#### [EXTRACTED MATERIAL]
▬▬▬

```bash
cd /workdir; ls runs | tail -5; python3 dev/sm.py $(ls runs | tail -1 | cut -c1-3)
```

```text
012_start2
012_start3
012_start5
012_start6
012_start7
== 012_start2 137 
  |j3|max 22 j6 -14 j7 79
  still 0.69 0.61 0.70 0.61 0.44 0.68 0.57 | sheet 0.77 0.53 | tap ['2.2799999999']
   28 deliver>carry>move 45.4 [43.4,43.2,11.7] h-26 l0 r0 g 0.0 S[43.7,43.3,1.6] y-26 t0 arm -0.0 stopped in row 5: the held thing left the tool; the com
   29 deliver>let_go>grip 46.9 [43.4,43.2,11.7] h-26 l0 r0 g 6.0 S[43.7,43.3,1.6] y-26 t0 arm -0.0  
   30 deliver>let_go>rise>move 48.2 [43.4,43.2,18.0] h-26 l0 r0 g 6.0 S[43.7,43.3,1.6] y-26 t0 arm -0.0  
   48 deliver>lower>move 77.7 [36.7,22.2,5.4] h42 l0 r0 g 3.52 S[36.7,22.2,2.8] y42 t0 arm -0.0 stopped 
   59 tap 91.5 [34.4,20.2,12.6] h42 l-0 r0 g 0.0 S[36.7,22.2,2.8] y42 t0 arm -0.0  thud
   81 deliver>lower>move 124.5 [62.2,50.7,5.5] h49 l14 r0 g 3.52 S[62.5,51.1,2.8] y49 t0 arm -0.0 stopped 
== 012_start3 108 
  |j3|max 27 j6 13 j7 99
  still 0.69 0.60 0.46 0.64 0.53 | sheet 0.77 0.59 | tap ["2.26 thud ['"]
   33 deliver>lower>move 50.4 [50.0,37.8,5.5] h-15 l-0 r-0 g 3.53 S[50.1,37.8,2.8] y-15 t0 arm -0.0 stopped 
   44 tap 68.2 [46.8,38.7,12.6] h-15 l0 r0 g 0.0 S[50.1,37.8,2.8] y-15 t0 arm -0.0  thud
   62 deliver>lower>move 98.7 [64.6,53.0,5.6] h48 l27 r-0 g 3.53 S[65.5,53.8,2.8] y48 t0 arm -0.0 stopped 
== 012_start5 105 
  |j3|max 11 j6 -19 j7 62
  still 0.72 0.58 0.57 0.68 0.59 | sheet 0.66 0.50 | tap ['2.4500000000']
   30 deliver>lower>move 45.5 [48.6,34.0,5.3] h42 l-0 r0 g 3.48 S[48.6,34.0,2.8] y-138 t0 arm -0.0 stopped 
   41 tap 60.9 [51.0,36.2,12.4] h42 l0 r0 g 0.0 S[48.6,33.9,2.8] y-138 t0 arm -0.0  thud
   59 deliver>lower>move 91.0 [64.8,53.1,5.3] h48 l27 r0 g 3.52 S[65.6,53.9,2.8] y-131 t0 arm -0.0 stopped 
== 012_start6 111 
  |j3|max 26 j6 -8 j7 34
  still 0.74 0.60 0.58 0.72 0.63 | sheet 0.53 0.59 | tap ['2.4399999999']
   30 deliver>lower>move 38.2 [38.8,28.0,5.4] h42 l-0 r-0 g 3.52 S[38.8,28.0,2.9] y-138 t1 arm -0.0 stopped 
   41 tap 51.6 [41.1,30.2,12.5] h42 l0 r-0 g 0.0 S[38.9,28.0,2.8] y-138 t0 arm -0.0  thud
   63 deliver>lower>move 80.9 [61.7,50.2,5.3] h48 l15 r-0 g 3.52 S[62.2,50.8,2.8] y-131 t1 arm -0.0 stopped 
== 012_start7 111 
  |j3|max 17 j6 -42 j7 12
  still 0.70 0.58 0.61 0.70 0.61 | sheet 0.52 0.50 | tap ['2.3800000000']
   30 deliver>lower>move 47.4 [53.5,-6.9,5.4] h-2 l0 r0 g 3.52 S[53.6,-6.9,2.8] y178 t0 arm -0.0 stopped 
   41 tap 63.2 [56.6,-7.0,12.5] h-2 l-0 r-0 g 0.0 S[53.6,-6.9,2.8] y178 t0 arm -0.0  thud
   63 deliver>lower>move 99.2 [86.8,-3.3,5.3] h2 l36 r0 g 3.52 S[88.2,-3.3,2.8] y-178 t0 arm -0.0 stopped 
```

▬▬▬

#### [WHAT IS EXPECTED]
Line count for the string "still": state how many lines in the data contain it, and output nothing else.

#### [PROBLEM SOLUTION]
5